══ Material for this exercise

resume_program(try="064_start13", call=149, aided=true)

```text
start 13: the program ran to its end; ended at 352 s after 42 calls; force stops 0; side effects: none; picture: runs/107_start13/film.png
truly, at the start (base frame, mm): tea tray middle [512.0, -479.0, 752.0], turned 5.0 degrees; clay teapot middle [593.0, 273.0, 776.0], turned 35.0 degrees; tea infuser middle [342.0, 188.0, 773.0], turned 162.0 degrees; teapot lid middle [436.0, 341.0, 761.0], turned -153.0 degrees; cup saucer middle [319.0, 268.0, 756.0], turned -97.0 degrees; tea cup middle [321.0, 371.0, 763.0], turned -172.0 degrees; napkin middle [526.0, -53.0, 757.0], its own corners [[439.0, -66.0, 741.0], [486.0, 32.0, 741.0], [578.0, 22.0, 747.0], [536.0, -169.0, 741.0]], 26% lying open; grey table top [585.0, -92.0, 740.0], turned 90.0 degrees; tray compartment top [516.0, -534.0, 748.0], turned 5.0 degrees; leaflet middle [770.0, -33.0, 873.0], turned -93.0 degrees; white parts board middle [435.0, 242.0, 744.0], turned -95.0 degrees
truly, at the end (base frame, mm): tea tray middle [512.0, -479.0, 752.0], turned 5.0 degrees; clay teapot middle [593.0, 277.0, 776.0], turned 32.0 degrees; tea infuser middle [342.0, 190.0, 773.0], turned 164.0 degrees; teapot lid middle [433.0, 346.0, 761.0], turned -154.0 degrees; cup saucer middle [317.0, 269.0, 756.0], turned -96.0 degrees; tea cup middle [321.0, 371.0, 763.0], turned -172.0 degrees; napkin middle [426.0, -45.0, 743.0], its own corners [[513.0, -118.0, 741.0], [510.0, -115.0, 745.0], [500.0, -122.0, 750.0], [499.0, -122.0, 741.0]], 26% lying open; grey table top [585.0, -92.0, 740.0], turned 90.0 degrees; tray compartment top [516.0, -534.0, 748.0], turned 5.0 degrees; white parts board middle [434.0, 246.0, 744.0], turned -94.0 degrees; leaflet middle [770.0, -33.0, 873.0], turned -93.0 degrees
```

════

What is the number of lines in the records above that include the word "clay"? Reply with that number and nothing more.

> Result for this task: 2